"Senden kendimi almayı unutmuşum."
Şarkıya eşlik etmeye çalıştım. Sabaha yaklaşıyorduk. İskelede Pera şarkıları dinleyip anıları hatırlarken biraz zaman geçti. Şarkıyı durdurmadan balığı öylece bırakıp ayaklandım. Bakışlarını gökyüzünden ayırmadı. İskelenin kenarına doğru yaklaştım. Bana,"dikkat et"diye seslendi. Suya ve ayın yansımasına bakıyordum. Yıldızlar ise suyun içindeki led lambalar gibi yansımışlardı... Tam o sırada dalıp gitmişim. Dengemi kaybediyordum ama iskelenin demirine tutundum. Arkamı dönüp balığa baktım. Yine başka şeyler düşünüyor. Telefonumu alıp şarkıyı kapattım.

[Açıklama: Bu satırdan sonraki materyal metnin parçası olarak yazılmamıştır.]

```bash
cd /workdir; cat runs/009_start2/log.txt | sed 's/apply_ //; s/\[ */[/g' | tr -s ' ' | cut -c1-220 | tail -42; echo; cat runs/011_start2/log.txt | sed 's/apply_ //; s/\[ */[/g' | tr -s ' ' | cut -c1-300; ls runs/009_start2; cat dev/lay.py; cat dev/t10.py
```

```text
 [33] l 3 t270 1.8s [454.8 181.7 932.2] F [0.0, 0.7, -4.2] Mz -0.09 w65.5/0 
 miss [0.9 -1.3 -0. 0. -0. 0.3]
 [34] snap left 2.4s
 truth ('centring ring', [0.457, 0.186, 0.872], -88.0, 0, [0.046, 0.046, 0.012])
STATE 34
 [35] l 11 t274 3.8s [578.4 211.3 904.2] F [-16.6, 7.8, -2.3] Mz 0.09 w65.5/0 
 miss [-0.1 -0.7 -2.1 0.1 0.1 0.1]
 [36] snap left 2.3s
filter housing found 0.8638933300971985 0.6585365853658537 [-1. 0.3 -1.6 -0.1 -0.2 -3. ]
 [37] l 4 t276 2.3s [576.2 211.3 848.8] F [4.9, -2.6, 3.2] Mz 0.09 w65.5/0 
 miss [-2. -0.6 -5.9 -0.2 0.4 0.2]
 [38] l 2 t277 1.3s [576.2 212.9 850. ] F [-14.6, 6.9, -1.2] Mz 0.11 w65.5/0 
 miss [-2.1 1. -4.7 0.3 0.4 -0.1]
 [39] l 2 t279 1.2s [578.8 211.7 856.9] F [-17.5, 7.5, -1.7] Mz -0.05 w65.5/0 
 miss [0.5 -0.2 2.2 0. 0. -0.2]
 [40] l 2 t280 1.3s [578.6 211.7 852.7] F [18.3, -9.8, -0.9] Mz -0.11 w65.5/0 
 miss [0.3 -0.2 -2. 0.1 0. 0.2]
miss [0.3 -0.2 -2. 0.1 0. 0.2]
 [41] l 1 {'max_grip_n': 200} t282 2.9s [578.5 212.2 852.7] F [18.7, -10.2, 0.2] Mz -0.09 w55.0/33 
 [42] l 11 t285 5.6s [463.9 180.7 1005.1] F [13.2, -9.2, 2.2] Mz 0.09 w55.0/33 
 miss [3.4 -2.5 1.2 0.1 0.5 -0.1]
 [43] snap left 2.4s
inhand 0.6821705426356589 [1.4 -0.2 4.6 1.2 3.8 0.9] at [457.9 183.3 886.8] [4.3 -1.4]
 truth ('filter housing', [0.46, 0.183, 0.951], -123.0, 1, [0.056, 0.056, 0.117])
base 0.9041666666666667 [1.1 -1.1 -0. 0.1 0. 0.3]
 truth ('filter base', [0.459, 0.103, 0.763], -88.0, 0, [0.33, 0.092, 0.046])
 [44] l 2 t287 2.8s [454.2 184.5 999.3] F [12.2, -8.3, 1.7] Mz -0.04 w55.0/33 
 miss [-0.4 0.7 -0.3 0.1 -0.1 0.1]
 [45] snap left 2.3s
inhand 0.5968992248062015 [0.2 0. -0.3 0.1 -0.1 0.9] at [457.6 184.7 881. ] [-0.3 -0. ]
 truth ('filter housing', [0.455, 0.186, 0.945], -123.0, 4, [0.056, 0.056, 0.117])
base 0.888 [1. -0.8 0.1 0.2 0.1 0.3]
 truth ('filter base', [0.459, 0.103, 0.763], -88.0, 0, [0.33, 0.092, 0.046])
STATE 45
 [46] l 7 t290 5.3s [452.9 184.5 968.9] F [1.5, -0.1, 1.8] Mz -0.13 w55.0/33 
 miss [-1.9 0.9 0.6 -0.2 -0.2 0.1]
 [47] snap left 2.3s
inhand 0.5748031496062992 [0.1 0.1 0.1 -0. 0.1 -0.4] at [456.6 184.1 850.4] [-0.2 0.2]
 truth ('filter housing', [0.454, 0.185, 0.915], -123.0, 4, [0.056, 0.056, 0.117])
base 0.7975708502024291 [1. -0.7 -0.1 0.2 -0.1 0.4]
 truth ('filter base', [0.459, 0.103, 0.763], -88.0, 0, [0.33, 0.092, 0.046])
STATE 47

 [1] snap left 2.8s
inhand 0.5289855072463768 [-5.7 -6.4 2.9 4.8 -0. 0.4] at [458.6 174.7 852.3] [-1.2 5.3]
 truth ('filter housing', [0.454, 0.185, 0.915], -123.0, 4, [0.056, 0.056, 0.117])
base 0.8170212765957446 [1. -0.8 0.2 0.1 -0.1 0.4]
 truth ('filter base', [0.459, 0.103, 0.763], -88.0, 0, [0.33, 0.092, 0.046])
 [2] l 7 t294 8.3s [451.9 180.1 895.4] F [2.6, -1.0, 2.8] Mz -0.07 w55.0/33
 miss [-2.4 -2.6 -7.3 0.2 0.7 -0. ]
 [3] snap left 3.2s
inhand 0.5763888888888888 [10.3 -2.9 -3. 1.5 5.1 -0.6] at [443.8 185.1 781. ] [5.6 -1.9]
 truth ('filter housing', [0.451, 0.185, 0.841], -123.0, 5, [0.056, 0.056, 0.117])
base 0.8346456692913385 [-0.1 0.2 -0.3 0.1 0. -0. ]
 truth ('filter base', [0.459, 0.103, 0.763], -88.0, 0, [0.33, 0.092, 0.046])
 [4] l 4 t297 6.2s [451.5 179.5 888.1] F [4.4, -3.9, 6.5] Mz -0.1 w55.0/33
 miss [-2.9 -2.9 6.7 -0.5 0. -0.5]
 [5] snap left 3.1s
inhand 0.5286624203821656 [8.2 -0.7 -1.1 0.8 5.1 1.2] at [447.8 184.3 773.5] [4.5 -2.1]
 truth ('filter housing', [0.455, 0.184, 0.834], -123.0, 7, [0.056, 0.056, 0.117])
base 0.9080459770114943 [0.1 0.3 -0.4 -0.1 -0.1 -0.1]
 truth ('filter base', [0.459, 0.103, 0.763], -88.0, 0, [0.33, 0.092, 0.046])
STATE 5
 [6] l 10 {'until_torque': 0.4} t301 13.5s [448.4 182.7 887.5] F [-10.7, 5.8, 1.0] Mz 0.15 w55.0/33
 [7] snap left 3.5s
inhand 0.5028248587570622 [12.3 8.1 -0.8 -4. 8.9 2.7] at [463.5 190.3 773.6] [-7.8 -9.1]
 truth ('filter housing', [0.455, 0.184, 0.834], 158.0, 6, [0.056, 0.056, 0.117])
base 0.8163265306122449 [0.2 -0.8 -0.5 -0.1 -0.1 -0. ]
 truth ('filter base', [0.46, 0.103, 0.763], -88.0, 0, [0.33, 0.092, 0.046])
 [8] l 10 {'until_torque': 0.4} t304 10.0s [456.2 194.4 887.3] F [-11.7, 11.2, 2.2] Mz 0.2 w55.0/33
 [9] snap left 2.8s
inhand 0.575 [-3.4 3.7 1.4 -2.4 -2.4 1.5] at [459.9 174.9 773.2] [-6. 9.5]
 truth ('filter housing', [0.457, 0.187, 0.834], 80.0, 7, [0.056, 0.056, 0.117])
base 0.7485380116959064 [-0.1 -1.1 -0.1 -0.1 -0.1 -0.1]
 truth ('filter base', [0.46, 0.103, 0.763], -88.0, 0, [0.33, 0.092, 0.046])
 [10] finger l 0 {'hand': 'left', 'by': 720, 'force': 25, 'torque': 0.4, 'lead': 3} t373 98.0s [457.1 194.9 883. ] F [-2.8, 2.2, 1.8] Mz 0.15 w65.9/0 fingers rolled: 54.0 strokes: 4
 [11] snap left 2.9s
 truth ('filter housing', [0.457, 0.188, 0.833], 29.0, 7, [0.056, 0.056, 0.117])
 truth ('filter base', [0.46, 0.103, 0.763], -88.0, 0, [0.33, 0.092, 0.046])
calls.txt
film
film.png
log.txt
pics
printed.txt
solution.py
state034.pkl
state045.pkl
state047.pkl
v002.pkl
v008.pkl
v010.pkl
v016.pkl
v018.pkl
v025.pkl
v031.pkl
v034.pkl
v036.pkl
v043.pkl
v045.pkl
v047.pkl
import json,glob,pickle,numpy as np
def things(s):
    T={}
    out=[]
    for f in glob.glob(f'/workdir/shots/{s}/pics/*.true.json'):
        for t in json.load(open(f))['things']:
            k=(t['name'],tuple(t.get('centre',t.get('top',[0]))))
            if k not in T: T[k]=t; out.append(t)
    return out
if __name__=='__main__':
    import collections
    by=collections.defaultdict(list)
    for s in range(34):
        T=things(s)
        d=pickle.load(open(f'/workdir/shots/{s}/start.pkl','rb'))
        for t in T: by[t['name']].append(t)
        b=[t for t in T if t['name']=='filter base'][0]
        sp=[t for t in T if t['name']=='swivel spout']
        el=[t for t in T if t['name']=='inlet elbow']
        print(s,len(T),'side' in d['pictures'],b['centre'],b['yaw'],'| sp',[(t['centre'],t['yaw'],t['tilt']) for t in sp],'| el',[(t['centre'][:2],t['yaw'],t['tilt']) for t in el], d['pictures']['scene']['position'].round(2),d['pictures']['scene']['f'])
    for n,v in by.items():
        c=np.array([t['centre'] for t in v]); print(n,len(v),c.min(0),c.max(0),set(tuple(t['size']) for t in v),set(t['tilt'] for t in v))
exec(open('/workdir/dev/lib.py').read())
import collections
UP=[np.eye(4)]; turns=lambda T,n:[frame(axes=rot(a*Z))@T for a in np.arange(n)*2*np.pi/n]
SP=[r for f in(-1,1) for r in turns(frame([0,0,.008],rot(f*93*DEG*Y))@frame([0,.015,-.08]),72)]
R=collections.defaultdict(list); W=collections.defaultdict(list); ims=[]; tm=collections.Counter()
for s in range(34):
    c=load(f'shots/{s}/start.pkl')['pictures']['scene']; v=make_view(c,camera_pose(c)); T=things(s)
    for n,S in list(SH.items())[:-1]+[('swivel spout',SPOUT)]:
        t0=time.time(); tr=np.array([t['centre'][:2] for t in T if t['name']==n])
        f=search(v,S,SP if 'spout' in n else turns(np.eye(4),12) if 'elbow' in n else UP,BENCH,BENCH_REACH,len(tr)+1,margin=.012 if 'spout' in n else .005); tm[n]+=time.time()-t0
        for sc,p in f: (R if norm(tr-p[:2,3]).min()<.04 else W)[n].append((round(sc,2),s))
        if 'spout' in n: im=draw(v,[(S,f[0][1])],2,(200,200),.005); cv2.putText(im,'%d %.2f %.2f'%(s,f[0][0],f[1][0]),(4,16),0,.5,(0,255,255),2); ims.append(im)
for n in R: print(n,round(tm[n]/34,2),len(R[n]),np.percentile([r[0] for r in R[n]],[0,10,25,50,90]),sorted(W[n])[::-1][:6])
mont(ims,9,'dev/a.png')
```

Biraz sinirlenmiştim. Bir şey demeden iskeleden ayrıldım. Kumlara geri döndüğümde. Ateş yakmış karışık bir grup insan vardı. Yürürken onları izledim. Hepsi birer çiftti. Birbirlerine sarılmışlar şarkı söylüyorlar. Çok uzaktan,arkamdan
"Kedicik." diye seslendi. Umursamadım. Yürürken onları izlemeye devam ediyordum. Koşarak yanıma ulaşmıştı.
"Biz de yanlarına gitsek mi ?" dedi.
"Hepsi sevgili onların."
"Eee nolmuş."
"Sap gibi oturalım mı ?"
"Oturalım." Gözlerimi devirdim. Sinirimi daha da bozdu. Gençlerin yanına varmamıza daha vardı.
"Niye trip atıyosun ?" dedi.
"Anlamıyorsun. Ama tek anlayan da sensin sorun bu."
"Biliyorum."deyip sinir bozucu bi şekilde güldü. Belli etmeyerek ben de güldüm.
Yanlarına ulaşmıştık.
O tam gençlere selam vermek için atılırken
"Sevmiyorsun." dedim. Duymayacağını biliyordum... Gençlere katılınca biz de boş odunların üstüne oturduk. Şarkı söylemeye devam ediyorlardı. Balığa baktım. O da söylüyordu. Ben halimden biraz bıkmıştım.